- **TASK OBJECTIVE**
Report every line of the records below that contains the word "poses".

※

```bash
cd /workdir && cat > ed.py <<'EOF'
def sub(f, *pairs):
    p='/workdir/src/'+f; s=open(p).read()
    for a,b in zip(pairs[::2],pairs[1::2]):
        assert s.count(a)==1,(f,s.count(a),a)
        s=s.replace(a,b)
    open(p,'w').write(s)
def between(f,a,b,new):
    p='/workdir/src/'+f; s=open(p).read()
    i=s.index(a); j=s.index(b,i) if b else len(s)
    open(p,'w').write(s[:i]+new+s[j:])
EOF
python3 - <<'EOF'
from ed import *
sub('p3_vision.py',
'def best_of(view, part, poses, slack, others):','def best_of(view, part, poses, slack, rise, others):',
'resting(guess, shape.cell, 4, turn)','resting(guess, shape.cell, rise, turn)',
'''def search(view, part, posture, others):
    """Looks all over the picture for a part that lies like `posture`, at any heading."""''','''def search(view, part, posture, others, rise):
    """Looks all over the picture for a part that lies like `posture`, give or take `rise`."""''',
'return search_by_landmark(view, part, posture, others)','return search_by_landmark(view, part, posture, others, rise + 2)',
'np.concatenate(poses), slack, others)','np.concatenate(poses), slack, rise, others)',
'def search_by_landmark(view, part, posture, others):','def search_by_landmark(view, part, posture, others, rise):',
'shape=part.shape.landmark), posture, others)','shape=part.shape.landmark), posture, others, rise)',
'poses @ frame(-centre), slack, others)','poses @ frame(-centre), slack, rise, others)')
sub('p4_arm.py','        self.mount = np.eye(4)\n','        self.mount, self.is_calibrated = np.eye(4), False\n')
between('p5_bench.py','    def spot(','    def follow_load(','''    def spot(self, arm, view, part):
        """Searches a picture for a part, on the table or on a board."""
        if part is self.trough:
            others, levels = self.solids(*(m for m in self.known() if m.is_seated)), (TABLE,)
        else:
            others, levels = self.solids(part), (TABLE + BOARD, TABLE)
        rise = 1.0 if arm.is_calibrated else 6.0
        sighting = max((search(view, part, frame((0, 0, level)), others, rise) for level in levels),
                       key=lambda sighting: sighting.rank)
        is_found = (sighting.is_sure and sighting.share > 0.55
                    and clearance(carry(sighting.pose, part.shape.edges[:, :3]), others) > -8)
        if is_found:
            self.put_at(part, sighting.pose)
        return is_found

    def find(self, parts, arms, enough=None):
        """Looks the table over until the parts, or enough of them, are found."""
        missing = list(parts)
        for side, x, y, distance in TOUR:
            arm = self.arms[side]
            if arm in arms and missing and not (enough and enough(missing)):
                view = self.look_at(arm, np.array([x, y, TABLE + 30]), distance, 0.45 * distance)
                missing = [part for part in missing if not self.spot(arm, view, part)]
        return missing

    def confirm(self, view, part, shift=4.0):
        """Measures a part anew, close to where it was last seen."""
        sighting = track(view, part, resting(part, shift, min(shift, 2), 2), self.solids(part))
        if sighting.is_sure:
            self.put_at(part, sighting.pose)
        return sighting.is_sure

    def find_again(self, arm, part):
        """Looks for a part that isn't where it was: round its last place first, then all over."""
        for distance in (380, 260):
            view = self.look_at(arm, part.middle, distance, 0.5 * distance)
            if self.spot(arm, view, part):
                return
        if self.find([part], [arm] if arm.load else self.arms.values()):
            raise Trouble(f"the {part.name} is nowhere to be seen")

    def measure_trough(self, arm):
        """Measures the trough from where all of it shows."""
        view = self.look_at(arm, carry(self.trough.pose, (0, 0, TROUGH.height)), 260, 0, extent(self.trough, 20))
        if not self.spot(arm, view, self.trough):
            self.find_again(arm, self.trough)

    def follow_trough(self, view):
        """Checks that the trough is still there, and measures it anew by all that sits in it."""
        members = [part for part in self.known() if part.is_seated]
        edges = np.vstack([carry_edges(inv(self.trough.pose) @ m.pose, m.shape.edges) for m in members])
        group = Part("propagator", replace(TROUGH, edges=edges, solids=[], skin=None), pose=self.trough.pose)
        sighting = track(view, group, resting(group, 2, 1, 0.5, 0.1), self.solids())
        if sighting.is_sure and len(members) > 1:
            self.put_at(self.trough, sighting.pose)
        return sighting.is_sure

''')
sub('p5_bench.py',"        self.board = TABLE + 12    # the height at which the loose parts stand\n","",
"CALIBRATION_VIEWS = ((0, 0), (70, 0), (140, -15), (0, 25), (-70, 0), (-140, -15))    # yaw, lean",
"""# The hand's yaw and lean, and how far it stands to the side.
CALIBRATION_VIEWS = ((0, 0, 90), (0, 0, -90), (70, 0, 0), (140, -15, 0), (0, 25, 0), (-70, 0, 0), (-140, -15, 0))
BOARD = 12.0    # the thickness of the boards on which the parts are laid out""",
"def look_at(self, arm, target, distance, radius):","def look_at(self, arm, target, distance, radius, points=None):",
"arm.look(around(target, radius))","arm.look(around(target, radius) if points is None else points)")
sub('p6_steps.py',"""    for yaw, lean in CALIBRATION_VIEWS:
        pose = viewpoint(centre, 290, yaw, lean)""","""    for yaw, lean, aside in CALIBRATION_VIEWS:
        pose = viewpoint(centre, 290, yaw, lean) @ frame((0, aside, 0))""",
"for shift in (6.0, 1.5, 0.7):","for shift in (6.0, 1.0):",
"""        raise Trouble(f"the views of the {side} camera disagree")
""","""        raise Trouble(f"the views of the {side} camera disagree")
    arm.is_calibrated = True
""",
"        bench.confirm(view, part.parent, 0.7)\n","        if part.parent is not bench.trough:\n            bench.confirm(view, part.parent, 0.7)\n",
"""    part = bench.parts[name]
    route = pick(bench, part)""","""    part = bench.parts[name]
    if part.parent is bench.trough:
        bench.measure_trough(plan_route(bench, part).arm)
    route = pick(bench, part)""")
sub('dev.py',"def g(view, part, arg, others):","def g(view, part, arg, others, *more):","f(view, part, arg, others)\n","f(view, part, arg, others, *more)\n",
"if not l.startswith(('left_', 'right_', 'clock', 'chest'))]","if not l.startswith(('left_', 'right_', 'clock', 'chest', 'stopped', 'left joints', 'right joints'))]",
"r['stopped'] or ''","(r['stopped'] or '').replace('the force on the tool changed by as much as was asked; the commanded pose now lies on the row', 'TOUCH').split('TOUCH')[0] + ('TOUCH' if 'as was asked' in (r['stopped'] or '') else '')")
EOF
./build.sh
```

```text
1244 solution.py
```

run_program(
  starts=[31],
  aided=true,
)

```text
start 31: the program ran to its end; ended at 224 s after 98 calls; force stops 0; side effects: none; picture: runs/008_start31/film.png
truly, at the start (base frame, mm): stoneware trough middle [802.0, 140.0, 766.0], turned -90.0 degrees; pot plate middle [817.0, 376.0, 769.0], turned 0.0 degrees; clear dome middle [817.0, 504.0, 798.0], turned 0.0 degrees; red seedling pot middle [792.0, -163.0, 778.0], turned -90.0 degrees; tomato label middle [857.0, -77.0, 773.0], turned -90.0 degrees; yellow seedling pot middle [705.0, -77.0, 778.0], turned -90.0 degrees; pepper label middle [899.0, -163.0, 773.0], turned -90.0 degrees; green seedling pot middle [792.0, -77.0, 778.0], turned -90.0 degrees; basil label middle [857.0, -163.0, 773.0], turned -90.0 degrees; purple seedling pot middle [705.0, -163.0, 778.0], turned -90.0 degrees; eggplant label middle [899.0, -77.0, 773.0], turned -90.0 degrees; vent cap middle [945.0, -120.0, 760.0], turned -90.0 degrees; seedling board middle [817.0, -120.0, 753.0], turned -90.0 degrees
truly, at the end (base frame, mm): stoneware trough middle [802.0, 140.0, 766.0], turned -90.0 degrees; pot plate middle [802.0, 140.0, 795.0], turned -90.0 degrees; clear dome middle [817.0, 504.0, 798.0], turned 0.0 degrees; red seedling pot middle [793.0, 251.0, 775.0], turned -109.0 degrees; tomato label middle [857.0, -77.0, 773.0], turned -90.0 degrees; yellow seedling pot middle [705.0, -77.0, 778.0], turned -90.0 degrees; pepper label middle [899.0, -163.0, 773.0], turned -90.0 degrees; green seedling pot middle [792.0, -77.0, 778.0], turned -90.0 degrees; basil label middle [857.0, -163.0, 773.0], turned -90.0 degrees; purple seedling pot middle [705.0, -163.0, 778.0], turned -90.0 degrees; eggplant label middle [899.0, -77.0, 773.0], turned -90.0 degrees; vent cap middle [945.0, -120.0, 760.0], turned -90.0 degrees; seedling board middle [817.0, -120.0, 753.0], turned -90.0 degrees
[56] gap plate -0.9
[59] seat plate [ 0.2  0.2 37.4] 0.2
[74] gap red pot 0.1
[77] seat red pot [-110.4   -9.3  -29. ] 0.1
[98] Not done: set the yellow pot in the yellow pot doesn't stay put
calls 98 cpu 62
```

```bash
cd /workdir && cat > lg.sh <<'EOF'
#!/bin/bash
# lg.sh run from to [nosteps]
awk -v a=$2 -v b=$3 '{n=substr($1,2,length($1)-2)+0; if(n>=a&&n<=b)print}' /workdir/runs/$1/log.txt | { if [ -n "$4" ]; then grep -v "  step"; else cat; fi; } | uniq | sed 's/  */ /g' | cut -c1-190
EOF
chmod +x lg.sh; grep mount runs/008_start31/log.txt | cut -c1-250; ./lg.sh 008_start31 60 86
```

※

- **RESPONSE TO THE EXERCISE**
'def best_of(view, part, poses, slack, others):','def best_of(view, part, poses, slack, rise, others):',
'np.concatenate(poses), slack, others)','np.concatenate(poses), slack, rise, others)',
'poses @ frame(-centre), slack, others)','poses @ frame(-centre), slack, rise, others)')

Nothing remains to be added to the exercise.